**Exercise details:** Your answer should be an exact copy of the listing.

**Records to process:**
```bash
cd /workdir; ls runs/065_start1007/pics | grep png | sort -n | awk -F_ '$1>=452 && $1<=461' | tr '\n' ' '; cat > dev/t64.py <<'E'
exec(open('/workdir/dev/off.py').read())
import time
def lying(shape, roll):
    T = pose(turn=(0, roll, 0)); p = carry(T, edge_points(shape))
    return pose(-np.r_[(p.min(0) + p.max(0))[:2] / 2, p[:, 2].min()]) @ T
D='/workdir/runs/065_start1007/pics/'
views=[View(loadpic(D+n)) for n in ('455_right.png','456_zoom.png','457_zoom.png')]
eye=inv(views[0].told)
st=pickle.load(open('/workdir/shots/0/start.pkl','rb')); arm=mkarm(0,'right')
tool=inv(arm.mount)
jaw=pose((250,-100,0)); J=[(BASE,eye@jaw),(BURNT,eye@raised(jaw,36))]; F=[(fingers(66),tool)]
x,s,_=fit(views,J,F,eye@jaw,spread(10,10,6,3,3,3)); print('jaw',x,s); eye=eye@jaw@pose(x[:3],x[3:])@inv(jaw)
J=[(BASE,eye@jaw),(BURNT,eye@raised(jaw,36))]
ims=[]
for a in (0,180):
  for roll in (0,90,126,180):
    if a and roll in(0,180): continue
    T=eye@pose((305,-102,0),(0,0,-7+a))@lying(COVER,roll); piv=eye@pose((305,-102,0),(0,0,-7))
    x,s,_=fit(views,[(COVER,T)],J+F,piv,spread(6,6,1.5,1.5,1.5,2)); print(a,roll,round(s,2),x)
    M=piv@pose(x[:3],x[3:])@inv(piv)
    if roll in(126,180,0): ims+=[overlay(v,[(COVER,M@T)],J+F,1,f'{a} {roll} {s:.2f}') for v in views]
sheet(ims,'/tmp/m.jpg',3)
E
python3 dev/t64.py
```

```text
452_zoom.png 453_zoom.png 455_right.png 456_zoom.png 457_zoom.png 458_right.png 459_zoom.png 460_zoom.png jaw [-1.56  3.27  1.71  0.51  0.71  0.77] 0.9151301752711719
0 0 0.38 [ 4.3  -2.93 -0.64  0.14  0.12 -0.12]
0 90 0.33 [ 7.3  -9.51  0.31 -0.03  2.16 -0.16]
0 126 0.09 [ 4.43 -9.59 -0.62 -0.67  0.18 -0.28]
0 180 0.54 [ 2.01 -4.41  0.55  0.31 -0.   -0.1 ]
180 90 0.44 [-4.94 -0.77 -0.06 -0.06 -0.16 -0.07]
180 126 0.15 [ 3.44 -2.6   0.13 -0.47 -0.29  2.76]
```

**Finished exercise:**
```bash
cd /workdir; ls runs/065_start1007/pics | grep png | sort -n | awk -F_ '$1>=452 && $1<=461' | tr '\n' ' '; cat > dev/t64.py <<'E'
exec(open('/workdir/dev/off.py').read())
import time
def lying(shape, roll):
    T = pose(turn=(0, roll, 0)); p = carry(T, edge_points(shape))
    return pose(-np.r_[(p.min(0) + p.max(0))[:2] / 2, p[:, 2].min()]) @ T
D='/workdir/runs/065_start1007/pics/'
views=[View(loadpic(D+n)) for n in ('455_right.png','456_zoom.png','457_zoom.png')]
eye=inv(views[0].told)
st=pickle.load(open('/workdir/shots/0/start.pkl','rb')); arm=mkarm(0,'right')
tool=inv(arm.mount)
jaw=pose((250,-100,0)); J=[(BASE,eye@jaw),(BURNT,eye@raised(jaw,36))]; F=[(fingers(66),tool)]
x,s,_=fit(views,J,F,eye@jaw,spread(10,10,6,3,3,3)); print('jaw',x,s); eye=eye@jaw@pose(x[:3],x[3:])@inv(jaw)
J=[(BASE,eye@jaw),(BURNT,eye@raised(jaw,36))]
ims=[]
for a in (0,180):
  for roll in (0,90,126,180):
    if a and roll in(0,180): continue
    T=eye@pose((305,-102,0),(0,0,-7+a))@lying(COVER,roll); piv=eye@pose((305,-102,0),(0,0,-7))
    x,s,_=fit(views,[(COVER,T)],J+F,piv,spread(6,6,1.5,1.5,1.5,2)); print(a,roll,round(s,2),x)
    M=piv@pose(x[:3],x[3:])@inv(piv)
    if roll in(126,180,0): ims+=[overlay(v,[(COVER,M@T)],J+F,1,f'{a} {roll} {s:.2f}') for v in views]
sheet(ims,'/tmp/m.jpg',3)
E
python3 dev/t64.py
```

```text
452_zoom.png 453_zoom.png 455_right.png 456_zoom.png 457_zoom.png 458_right.png 459_zoom.png 460_zoom.png jaw [-1.56  3.27  1.71  0.51  0.71  0.77] 0.9151301752711719
0 0 0.38 [ 4.3  -2.93 -0.64  0.14  0.12 -0.12]
0 90 0.33 [ 7.3  -9.51  0.31 -0.03  2.16 -0.16]
0 126 0.09 [ 4.43 -9.59 -0.62 -0.67  0.18 -0.28]
0 180 0.54 [ 2.01 -4.41  0.55  0.31 -0.   -0.1 ]
180 90 0.44 [-4.94 -0.77 -0.06 -0.06 -0.16 -0.07]
180 126 0.15 [ 3.44 -2.6   0.13 -0.47 -0.29  2.76]
```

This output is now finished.